Quelles sont les racines du conflit ?

  • L’État du Nil Bleu, et la région au sens large en général, connaissent depuis longtemps des troubles, les combattants du sud étant une épine dans le pied du Soudan. l’ancien président de l’homme fort Omar al-Bashirqui a été déposé par l’armée en 2019 à la suite de manifestations de rue.
  • Les experts disent le coup d’état de l’an dernierdirigé par le chef de l’armée Abdel Fattah al-Burhan, a créé un vide sécuritaire qui a favorisé une recrudescence des violences tribales, dans un pays où des affrontements meurtriers éclatent régulièrement pour la terre, le bétail, l’accès à l’eau et aux pâturages.
  • Des manifestants pro-démocratie accusent les dirigeants militaires soudanais et les anciens chefs rebelles qui ont signé un accord de paix en 2020 d’exacerber les tensions ethniques dans l’État du Nil Bleu à des fins personnelles.
  • En 1995, de nombreuses tribus de la région du Nil Bleu ont rejoint un mouvement populaire combattant le gouvernement central de Khartoum. Ils percevaient le gouverneur nommé par le gouvernement central comme proche de la tribu haoussa.
  • L’activiste soudanais Muhammad Hussein a déclaré que l’ancien gouvernement continuait de favoriser la tribu haoussa parce qu’il croyait que les autres soutenaient le mouvement antigouvernemental.
  • Mais un membre de la tribu haoussa, Ibrahim Hussein, a rejeté cette affirmation, affirmant que les membres de la tribu haoussa étaient des deux côtés du conflit.
  • La tribu haoussa soudanaise fait partie du groupe ethnique haoussa beaucoup plus large, qui est particulièrement important en Afrique de l’Ouest.
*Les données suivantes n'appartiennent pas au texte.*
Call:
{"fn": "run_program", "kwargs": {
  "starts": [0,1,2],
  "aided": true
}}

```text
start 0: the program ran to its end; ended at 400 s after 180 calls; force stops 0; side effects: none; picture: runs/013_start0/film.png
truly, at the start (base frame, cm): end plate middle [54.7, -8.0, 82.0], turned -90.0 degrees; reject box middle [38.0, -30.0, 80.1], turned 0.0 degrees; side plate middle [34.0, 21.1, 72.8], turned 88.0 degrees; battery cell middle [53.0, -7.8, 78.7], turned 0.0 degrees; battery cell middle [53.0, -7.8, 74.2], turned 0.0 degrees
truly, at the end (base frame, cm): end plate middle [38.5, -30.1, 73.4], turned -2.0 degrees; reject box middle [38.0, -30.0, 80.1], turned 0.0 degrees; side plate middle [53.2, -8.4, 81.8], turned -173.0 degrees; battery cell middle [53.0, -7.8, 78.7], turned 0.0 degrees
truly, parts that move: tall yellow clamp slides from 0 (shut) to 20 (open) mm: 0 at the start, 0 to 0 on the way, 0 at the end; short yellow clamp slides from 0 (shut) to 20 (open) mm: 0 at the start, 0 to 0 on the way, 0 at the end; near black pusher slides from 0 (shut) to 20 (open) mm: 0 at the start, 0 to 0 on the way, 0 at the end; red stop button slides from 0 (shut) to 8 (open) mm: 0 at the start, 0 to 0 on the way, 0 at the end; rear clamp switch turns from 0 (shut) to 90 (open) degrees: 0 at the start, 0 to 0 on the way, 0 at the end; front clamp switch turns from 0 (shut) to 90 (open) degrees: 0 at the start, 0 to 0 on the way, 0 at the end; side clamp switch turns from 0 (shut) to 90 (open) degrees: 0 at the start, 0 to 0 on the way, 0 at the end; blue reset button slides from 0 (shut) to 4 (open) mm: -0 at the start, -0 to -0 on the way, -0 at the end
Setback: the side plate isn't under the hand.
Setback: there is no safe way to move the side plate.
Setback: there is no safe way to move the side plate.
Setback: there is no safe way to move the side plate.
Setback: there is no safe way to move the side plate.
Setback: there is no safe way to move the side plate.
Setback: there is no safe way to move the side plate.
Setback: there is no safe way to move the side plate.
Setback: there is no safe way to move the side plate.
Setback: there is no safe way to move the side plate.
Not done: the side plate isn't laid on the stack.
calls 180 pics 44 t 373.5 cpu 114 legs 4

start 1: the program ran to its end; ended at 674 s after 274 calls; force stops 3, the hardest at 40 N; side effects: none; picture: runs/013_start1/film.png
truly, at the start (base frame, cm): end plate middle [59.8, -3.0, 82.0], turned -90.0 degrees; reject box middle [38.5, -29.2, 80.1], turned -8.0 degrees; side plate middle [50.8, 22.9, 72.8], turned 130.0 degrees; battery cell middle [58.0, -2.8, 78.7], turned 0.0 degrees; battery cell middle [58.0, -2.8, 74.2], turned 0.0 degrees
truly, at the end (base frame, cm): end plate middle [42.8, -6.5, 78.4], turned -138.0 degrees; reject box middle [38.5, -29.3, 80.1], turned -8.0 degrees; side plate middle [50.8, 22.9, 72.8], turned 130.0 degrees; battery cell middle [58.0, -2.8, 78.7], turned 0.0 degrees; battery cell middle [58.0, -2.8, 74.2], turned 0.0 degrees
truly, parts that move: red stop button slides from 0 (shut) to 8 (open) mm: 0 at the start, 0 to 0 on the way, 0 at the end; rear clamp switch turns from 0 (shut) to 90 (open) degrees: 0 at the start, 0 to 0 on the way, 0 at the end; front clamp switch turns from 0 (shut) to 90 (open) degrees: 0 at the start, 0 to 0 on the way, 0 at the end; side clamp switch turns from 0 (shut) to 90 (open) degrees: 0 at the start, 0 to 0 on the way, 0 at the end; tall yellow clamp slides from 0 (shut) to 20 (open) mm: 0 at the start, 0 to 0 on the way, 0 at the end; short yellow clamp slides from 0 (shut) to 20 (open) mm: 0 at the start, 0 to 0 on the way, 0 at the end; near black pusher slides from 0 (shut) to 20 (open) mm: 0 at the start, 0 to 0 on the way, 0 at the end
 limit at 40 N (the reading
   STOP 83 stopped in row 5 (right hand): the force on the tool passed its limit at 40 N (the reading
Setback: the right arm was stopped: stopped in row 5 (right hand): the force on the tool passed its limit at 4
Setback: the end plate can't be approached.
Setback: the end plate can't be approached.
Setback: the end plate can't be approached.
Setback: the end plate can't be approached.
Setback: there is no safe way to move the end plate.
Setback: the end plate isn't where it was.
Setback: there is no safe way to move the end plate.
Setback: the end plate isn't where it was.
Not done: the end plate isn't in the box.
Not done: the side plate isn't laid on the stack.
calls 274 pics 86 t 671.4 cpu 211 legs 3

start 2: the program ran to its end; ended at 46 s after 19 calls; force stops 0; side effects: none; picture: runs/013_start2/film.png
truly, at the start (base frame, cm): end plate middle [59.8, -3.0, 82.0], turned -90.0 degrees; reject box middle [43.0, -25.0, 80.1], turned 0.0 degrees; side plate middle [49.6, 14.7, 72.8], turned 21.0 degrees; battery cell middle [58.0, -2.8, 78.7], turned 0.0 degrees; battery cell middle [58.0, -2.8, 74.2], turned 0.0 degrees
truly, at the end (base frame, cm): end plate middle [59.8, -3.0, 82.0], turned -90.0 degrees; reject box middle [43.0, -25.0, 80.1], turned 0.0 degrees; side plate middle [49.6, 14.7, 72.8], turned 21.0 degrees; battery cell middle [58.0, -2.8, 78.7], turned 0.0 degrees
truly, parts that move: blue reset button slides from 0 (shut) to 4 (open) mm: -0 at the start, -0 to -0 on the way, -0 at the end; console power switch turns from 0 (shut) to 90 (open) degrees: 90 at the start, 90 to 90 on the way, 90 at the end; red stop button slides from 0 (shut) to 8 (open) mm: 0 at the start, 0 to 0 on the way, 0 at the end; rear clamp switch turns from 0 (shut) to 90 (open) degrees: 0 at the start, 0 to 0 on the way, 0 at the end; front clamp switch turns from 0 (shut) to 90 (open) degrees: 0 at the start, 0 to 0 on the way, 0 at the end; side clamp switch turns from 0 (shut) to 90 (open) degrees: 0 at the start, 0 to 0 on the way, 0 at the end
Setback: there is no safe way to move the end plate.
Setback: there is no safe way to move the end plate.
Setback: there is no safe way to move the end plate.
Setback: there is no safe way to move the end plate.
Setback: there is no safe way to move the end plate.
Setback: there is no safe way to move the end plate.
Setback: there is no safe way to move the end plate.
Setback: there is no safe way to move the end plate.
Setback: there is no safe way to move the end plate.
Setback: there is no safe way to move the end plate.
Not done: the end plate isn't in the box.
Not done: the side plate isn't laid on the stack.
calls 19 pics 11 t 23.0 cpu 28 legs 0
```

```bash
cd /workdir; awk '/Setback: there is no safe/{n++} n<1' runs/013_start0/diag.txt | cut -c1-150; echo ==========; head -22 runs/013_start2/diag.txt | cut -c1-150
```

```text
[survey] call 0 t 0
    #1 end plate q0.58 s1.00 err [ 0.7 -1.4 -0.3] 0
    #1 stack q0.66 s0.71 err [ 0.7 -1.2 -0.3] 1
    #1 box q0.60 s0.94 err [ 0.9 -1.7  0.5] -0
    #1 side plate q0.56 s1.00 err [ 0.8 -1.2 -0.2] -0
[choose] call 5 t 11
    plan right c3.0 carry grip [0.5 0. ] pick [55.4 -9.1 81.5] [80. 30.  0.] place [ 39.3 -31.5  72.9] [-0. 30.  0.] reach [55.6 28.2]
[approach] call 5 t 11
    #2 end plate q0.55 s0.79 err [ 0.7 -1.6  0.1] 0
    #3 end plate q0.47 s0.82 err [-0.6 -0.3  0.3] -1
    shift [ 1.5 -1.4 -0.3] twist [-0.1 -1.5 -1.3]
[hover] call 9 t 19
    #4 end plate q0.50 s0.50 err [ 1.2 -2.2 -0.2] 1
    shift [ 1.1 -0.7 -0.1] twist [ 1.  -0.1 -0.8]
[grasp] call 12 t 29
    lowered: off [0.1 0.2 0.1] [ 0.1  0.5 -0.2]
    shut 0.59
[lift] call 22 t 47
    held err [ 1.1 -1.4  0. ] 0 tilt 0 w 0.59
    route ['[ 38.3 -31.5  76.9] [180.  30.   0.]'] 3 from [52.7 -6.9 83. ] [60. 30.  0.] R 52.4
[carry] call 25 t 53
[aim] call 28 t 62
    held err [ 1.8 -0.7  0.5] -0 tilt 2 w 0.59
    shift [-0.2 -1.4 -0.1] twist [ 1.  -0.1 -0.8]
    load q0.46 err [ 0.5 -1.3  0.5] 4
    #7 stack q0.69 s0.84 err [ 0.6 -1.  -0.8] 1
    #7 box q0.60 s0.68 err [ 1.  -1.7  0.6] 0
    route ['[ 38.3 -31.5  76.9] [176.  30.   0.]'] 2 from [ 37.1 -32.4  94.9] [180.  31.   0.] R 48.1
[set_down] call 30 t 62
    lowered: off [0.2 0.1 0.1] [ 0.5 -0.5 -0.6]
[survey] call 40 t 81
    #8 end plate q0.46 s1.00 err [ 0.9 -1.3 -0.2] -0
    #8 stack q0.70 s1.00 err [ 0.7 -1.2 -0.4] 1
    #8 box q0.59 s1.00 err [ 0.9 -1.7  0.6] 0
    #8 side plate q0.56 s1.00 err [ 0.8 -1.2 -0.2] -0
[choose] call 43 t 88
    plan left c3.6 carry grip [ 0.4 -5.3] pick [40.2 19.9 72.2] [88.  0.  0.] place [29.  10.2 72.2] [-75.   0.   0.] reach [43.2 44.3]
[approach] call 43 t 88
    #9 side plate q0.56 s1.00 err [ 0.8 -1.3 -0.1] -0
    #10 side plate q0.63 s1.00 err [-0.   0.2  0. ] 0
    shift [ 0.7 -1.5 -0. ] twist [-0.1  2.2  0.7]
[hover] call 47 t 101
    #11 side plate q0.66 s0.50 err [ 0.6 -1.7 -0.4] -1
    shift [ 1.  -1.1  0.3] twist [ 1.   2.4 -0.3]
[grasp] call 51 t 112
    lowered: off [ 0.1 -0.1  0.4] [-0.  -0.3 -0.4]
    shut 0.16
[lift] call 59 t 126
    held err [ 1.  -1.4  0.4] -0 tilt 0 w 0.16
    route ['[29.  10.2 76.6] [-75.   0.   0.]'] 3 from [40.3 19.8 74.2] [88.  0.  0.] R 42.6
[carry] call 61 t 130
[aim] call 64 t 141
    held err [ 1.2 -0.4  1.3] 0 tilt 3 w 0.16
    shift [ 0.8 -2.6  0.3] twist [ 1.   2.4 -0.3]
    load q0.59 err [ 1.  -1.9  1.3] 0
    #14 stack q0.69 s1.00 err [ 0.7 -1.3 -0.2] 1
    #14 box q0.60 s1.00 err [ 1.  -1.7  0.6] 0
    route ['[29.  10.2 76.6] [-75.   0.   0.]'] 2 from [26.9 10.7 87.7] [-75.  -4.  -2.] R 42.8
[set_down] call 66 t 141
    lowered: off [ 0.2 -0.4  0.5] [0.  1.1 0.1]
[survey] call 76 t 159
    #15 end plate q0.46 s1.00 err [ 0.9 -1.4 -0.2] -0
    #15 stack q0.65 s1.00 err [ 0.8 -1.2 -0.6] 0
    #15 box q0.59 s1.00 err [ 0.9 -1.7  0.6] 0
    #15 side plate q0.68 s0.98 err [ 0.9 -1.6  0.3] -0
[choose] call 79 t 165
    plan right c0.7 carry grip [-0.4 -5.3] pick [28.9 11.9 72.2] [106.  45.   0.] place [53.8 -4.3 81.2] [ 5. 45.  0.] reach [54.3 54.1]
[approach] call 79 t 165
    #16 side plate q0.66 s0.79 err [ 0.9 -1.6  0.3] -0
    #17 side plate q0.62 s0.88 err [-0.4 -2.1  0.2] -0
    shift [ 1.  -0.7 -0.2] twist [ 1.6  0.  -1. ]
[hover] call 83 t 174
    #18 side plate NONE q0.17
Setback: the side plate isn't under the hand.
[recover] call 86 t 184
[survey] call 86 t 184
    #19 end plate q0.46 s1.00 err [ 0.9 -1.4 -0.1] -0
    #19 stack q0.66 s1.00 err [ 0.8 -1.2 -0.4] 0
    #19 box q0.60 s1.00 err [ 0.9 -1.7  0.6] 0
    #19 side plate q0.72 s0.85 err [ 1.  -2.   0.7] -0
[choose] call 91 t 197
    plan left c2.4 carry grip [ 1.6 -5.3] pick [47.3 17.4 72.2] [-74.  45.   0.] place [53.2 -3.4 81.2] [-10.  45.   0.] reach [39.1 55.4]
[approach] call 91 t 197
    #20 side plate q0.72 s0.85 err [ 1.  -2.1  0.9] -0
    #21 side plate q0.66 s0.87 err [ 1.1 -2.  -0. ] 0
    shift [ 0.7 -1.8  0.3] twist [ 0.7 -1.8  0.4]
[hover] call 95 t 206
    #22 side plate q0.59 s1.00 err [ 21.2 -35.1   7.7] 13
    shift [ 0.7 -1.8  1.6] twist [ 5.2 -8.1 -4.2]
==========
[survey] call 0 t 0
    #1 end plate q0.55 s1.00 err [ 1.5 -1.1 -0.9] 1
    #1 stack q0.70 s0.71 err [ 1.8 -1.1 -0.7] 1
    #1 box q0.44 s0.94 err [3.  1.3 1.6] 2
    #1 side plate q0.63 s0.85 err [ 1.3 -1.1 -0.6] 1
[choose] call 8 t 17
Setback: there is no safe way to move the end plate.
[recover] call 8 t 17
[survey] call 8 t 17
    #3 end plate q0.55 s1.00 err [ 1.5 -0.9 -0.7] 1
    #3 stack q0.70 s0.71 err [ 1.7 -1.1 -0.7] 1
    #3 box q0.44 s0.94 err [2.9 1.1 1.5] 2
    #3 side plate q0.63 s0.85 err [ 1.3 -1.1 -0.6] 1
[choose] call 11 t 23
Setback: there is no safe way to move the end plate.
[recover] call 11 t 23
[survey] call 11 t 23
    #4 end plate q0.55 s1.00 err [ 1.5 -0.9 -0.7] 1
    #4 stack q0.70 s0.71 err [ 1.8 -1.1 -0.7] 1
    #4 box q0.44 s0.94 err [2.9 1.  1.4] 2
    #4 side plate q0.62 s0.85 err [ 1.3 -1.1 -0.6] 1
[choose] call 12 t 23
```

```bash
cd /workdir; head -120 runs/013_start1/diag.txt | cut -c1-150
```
On ne sait pas quand les membres sont arrivés au Soudan, mais certaines tribus locales les perçoivent toujours comme des étrangers.

Où va le conflit ?

  • Faisant craindre que la situation ne devienne plus violente, l’expert militaire, le général de division Amin Ismail, a déclaré : « Le conflit dans le Nil bleu deviendra plus sanglant, d’autant plus que les politiciens s’impliquent dans le conflit tribal.
  • Ismail a averti : « Si la sécurité tombe en panne dans la région du Nil Bleu, elle deviendra un théâtre pour le mouvement des groupes opposés au gouvernement éthiopien.
  • Les observateurs craignent que le conflit ne déborde dans la région éthiopienne de Benishangul-Gumuz, où Addis-Abeba construit le barrage de la Renaissance.
  • La tribu Birta vit des deux côtés de la frontière soudano-éthiopienne, tandis que la tribu Hausa est présente dans quelques villages et villes le long de la frontière.